Main content area

Spatiotemporal differences in tree spatial patterns between alluvial hardwood and mountain fir–beech forests: do characteristic patterns exist?

Janik, David, Adam, Dušan, Hort, Libor, Král, Kamil, Šamonil, Pavel, Unar, Pavel, Vrška, Tomáš, Horal, David, Adler, Peter
Journal of vegetation science 2013 v.24 no.6 pp. 1141-1153
data collection, floodplains, hardwood, hardwood forests, montane forests, mortality, rivers, trees, Czech Republic
QUESTIONS: What are the differences between the tree spatial patterns (TSP) of various recruit and mortality waves in alluvial hardwood forests and mountain fir–beech forests? Are there any statistically significant differences between the mean TSP of these forest types? Are these differences stable over time? LOCATION: Alluvial floodplain forests at the confluence of the Morava and Dyje rivers, and mountain fir–beech forests in the Outer Western Carpathians, Czech Republic. METHODS: In both forest types, seven 2‐ha rectangular plots were analysed. The pair correlation function g(r) was used to describe tree density variability of trees with DBH ≥ 10 cm. The analyses were carried out for data sets from the 1970s, 1990s and 2000s. A bootstrap method was used to test for significant differences between the mean values of g(r) from alluvial forests and from fir–beech forests. RESULTS: Recruits in mountain fir–beech forests revealed consistent clustering to at least 5 m. In alluvial hardwood forests, recruits also showed random distribution as well as occasional regular distribution at distances over 20 m. Bootstrap significance tests revealed significant differences between the mean values of g(r) for alluvial forests and fir–beech forests.

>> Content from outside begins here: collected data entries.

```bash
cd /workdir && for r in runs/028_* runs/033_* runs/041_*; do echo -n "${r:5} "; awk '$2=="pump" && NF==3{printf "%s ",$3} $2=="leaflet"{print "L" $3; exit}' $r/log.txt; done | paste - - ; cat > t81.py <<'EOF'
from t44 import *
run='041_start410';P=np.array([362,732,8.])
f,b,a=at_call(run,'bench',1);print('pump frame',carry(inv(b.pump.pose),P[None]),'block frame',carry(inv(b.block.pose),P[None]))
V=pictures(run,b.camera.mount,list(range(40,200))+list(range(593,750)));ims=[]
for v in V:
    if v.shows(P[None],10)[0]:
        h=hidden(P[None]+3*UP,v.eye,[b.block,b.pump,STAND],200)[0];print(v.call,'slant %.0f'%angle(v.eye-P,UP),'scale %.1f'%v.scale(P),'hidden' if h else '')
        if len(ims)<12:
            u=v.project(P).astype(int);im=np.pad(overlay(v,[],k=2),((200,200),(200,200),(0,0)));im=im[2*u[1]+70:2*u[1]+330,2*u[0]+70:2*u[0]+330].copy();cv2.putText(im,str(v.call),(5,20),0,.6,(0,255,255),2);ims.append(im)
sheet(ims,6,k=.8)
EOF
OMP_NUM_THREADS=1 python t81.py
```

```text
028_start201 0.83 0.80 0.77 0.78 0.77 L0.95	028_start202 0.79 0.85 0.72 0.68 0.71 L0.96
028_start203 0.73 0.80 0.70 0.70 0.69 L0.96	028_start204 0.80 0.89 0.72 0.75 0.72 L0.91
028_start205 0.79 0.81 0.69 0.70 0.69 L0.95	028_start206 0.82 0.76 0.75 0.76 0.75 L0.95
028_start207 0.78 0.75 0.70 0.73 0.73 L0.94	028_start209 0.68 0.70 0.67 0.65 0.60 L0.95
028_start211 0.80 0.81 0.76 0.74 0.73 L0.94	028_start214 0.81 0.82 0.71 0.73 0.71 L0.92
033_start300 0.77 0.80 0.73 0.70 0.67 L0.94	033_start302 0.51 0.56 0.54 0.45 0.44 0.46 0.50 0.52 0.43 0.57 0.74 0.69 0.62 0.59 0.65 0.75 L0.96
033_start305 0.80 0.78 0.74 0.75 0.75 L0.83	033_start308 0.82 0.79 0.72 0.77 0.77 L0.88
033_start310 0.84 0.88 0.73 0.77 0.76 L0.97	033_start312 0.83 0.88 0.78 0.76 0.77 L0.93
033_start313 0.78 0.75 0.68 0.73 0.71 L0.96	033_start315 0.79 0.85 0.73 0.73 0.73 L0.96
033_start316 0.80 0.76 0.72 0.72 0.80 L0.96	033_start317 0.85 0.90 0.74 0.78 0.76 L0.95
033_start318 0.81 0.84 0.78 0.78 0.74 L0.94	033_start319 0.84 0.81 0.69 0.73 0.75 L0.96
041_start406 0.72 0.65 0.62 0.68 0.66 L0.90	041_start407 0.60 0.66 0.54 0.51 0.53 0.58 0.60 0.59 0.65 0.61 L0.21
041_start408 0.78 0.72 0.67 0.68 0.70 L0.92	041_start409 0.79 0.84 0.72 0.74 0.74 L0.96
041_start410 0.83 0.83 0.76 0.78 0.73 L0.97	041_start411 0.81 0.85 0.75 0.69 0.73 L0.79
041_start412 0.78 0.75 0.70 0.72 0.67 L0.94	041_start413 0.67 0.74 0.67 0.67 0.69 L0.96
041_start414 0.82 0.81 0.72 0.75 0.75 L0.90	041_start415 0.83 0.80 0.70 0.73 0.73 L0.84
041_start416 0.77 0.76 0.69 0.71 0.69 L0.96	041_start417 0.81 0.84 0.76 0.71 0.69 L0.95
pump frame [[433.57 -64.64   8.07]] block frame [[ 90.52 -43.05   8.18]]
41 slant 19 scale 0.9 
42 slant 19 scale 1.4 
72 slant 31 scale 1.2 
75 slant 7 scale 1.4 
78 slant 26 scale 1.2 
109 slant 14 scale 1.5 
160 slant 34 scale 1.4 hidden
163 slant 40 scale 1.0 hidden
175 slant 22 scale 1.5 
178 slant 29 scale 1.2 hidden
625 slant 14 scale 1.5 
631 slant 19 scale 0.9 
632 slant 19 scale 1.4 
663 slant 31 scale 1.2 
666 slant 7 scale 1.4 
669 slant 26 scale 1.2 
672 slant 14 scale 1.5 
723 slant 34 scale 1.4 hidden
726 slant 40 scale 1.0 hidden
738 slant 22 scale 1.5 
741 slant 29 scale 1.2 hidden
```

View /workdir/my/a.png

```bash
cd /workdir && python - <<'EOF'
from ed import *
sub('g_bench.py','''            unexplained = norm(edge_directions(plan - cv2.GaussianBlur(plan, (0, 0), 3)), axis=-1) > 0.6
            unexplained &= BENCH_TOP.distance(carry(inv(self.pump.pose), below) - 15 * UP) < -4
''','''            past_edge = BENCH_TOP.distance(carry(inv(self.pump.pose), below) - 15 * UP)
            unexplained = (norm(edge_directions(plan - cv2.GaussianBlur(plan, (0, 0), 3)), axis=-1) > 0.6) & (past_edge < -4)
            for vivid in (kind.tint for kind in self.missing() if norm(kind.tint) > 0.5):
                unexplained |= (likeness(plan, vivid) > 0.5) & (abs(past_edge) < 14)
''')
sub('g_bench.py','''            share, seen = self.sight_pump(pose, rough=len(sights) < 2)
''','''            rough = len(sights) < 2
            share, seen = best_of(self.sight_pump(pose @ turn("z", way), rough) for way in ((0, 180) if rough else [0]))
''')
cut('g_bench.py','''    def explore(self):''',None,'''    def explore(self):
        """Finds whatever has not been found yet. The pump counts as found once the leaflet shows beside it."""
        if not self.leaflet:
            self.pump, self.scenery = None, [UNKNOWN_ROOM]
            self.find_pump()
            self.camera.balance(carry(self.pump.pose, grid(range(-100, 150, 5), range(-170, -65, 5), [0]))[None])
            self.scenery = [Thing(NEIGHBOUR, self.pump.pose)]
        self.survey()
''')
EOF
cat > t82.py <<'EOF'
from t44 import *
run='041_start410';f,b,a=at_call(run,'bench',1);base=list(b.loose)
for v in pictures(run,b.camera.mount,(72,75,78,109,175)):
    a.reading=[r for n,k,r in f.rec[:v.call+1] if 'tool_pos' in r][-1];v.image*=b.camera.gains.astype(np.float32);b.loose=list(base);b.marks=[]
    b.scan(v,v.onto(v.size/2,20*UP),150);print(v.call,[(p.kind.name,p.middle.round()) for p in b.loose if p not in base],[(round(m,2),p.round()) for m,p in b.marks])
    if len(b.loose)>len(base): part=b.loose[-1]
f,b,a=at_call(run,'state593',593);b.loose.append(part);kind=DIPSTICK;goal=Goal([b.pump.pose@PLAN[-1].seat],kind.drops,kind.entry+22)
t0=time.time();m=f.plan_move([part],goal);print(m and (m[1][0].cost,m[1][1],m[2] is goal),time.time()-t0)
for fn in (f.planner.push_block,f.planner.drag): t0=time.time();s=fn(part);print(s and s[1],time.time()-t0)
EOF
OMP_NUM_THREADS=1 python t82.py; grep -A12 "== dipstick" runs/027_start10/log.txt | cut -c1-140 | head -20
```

Alluvial floodplain forests showed statistically significant stronger clustering up to a distance of 4 m in all study periods. At distances over 20 m, mountain fir–beech forests demonstrated stronger clustering. In the 1970s, this was statistically significant only at a distance of 32 m, but in the 2000s, it was at intervals of 22–30 and 34–38 m. CONCLUSIONS: The methods of data analysis in this study enabled us to find significant features of TSP at finer resolution than the common resulting trichotomy of univariate analysis: clustering, randomness and regularity. We believe that, on the basis of detailed spatial analyses, it is possible to create a TSP model that reflects the typical features of particular forest types.